Clean-needle or needle-exchange programs are admittedly an imperfect solution. They don't cure addiction, and narcotics destroy addicts' bodies and minds. But clean needles lessen the chances of addicts contracting AIDS and infecting their sexual partners and their unborn children. Most important, clean needles offer the hope of breaking the chain of contagion.

Rep. Mark Souder (R-Ind.), is leading the effort to restrict U.S. funding for international groups that, an aide says, "distribute paraphernalia for the consumption of illegal drugs." Souder would direct funds only to prevention and drug rehabilitation efforts.

It's not hard to understand the position of opponents--they object to the government providing the means for addicts to feed their habits.
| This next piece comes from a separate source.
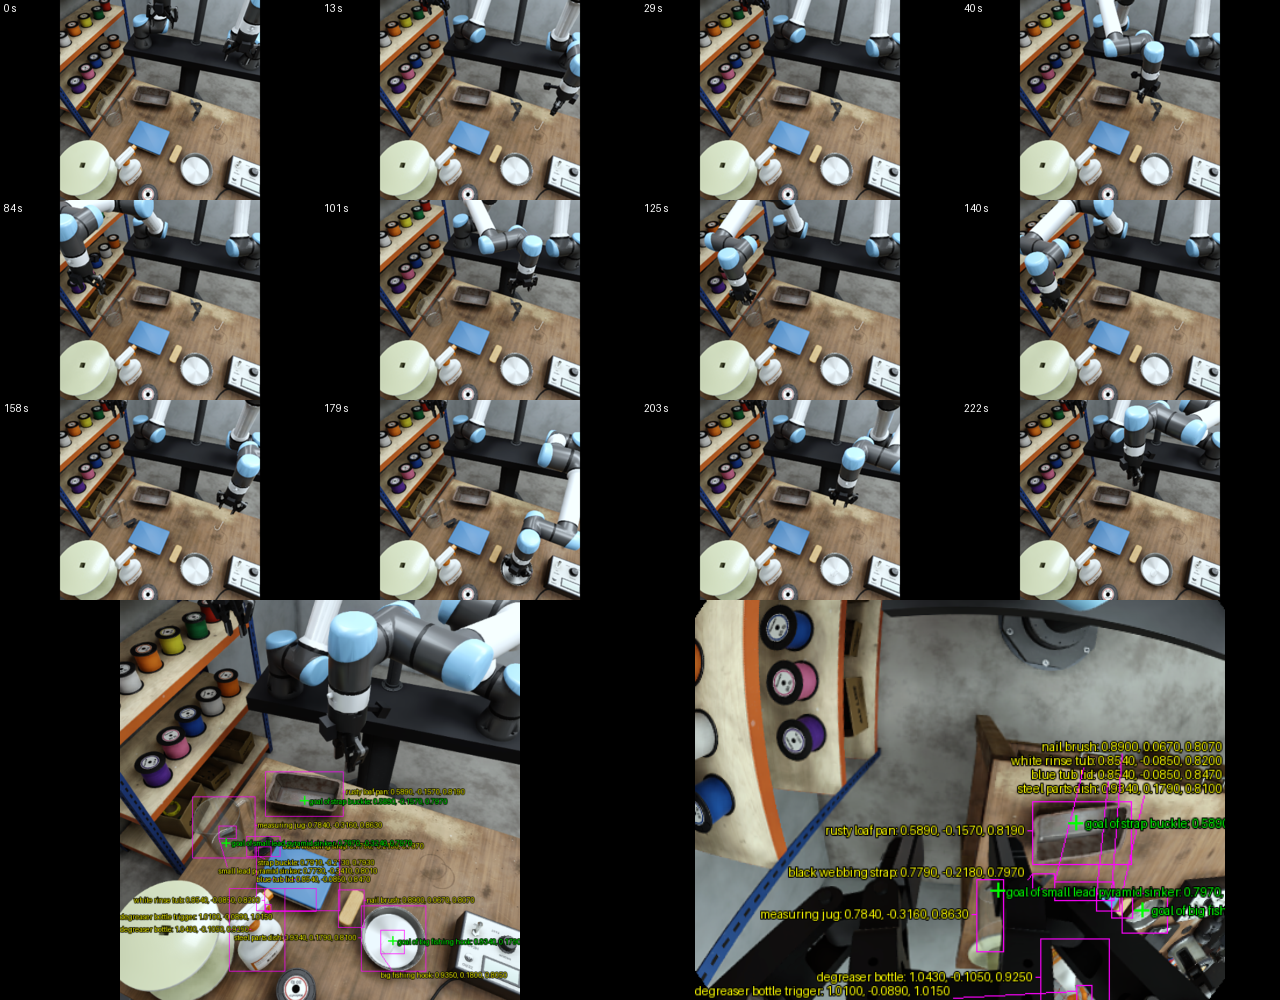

Many studies, though, have found that needle-exchange programs help to reduce HIV infections and intravenous drug use.

Souder cites a study of a needle-exchange program in Vancouver that, according to his spokesman, demonstrated the "HIV and hepatitis epidemics exploded in the aftermath of the introduction of needle-exchange programs, as did the drug epidemic."

But the doctors who conducted the Vancouver study wrote, in an April letter to the director of the National Institutes of Health, that Souder's interpretation of the data was incorrect. "For Mr. Souder to take the Vancouver data out of context, is selective and self-serving," they wrote.

Medical and legal groups from the American Public Health Association to the American Bar Association have strongly endorsed needle-exchange programs. They are an essential item to fight the spread of AIDS here and abroad.